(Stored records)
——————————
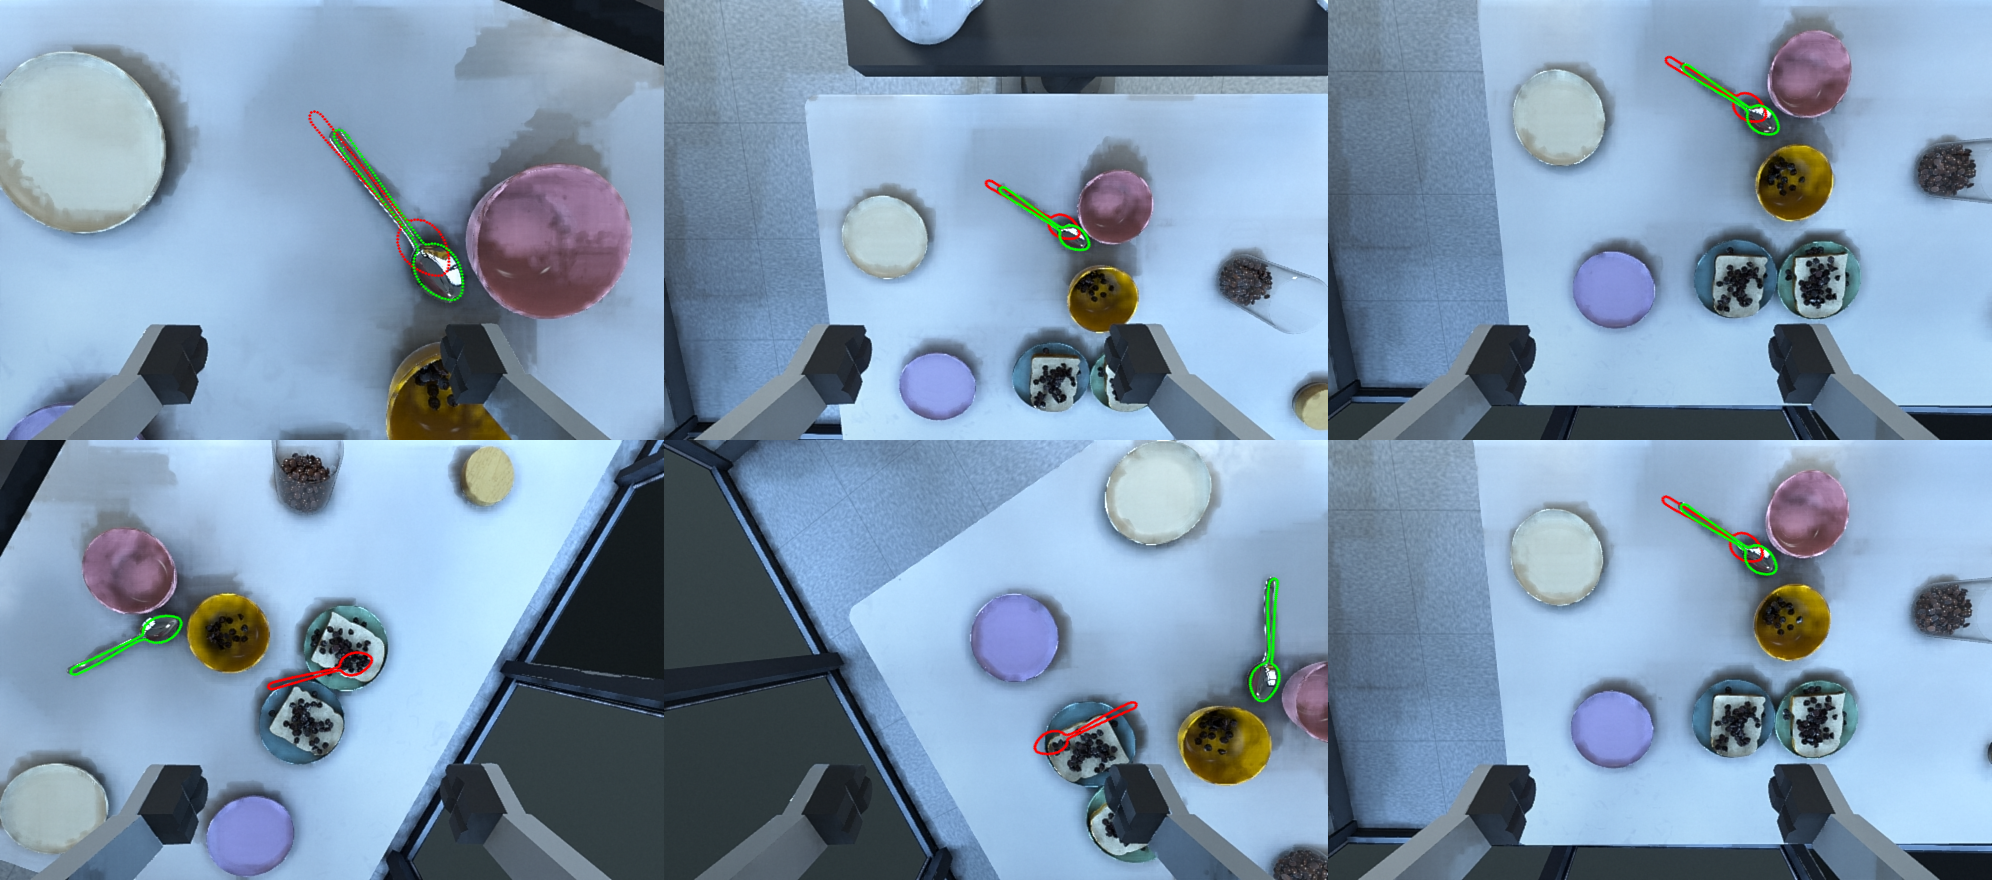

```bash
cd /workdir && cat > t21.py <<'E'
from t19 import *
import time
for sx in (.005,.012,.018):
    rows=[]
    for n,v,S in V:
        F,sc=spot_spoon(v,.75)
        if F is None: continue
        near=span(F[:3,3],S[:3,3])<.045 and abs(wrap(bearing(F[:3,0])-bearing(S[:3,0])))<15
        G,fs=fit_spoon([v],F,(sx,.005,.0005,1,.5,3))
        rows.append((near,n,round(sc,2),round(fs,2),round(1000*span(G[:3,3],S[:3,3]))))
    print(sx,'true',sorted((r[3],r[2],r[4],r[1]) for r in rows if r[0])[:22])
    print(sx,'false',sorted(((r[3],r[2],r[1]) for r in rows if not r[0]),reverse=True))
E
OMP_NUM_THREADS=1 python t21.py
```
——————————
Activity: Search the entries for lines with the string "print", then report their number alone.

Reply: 2